Object of Investigation
The digital economy and information society inevitably require “digital law” as a tool for regulating public relations online, as well as public relations concerning digital objects in the form of data and knowledge. The specific character of the digital sphere makes it impossible to automatically apply the existing norms and legal institutions to it. At the same time, the answer to the question of how to adapt the existing legal norms to the digital environment is not obvious and requires scientific reflection by the international legal community.
This task is also complicated by the fact that modern social relations are often hybrid in nature and can be observed simultaneously in two areas: physical and digital. These spheres are deeply embedded within each other, but they are not interchangeable. Digital space rather complements physical space, forming an “augmented reality”. However, when describing this interaction, researchers are often tempted to see a zero-sum game: they either declare that the “figure” has completely changed social relations, or that the influence is primarily quantitative, not qualitative, even though the digital sphere itself is formatted by social relations that had developed before it appeared. Attempts to neutralize the relationship between these two spheres and the influence that this interaction has on various aspects of social relations are performed extremely rarely.
The law should take this hybrid into account, considering it not as two separate spheres each with its own logic but as systemic integrity formed by social relations. Khabrieva notes that “it is clearly not enough to state the emergence of a kind of “cross-industry” legal norms that ensure “reinstalling the legal software” to meet the goals and objectives of the digital economy. It is important to understand not only how they will affect public relations, people’s will and consciousness, the development and spread of digital technologies, but also how they will work within the legal system, what kind of connections these norms create and enter into, what place they will occupy in the legal system” (Khabriyeva & Chernogor, 2018). The formation of digital law should develop together with the entire legal system, without conflicting with it, and be its “augmented reality”.
Internet Law
In European countries and the US, “Internet law” has already become an academic discipline. It first appeared in 1991 (Goldman, 2008), although most of the relevant legal regulation was created much later (Edwards & Waelde, 2009). Legal science gradually mastered a new sphere of public relations, which was being formed in the Internet space, along with the development of this space itself. Therefore, the most authoritative scientific publications on general issues of the digital challenge date back to the 1990s (Marsden, 2000). Of course, there have been more recent publications on individual digital innovations that appeared in the 2000s.

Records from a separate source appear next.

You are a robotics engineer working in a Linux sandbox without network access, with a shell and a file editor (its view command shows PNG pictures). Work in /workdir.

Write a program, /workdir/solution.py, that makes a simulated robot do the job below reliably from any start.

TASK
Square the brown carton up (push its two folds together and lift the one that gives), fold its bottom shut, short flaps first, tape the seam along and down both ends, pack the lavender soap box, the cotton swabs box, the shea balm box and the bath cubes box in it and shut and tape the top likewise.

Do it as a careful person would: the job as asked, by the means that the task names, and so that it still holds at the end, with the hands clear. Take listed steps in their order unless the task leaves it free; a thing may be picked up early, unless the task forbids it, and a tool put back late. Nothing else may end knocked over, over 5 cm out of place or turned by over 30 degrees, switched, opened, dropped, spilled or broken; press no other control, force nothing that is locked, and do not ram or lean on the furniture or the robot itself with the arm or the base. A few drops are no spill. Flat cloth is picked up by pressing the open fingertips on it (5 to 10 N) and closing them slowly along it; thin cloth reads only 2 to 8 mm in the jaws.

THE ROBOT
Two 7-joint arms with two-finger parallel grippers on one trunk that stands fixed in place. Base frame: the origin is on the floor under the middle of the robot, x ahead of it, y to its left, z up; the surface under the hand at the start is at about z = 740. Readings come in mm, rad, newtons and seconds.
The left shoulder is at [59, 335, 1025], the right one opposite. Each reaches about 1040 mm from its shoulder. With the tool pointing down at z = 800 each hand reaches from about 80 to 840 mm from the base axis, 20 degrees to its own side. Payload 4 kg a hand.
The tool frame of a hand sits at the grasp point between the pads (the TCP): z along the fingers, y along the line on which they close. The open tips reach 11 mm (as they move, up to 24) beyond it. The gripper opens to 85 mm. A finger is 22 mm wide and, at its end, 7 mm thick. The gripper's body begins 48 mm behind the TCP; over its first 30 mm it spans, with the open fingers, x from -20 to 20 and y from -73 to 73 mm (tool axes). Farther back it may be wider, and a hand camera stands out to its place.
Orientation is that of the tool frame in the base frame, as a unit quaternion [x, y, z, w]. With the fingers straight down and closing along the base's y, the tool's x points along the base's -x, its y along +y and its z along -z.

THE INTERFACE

At the same time, various aspects of public relations and branches of the law were actively integrated from the physical environment into the digital one; these include intellectual property, telecommunications, privacy, cybercrime, and media content regulation. Despite its global nature, the Internet has a specific place of birth — the United States — so, initially, the legal research of Internet communications was based on American legal norms (Kahin & Nesson, 1997). Moreover, this trend is supported by the American scientific community, which occupies a leading position globally both in terms of the number of journals and the number of publications in the relevant field. Recently, the study of “Internet law” in the European Union has come to the forefront — Brussels has become a pioneer in legislation in many areas: combating cybercrime (cyberattacks, cybersecurity, Internet fraud, incitement to hostility and hatred, child pornography) (KjØrven, 2020); in the field of electronic commerce (Anagnostopoulou, 2018) and smart contracts (Seidel et al., 2020) with additional focus on consumer protection (Havu, 2017); in copyright (Colomo, 2017); in data protection (Zoboli, 2020); in banking (Langenbucher, 2020) and insurance services (Manes, 2020); and other such areas of the Internet. Of the most recent EU initiatives related to Internet law, it is worth noting the General Data Protection Regulation (eng.), as well as a new Directive on Copyright in the Digital Single Market. When discussing the Directive on Copyright, the obvious contradictions between Internet corporations (sometimes called GAFA: Google, Amazon, Facebook, Apple) or activists (such as the Electronic Frontier Foundation1) fighting for free Internet, on the one hand, and copyright holders and content creators, on the other hand, became apparent. The Digital Markets Act and the Digital Services Act are at the first reading stage in the Council of the European Union, the significance of which, if approved and put into effect, is extremely difficult to overestimate. These regulations emerged due to the need to create a secure digital space in which the basic rights of users of digital services are protected and equal conditions are guaranteed to stimulate innovation, growth, and competitiveness.
Since the mid-1990s, the academic community has been extensively discussing the subject area of “Internet law” (Lessig, 1999). Many researchers believed that the digitalization of public relations would inevitably affect all branches of law, but would especially concern contract, antitrust, and constitutional law (Easterbrook, 1996; Sommer, 2000). Others have argued that Internet law is a short-term product generated by technological innovations and will inevitably be co-opted into existing legal institutions and branches of law (Larouche, 2008; Kerr, 2003).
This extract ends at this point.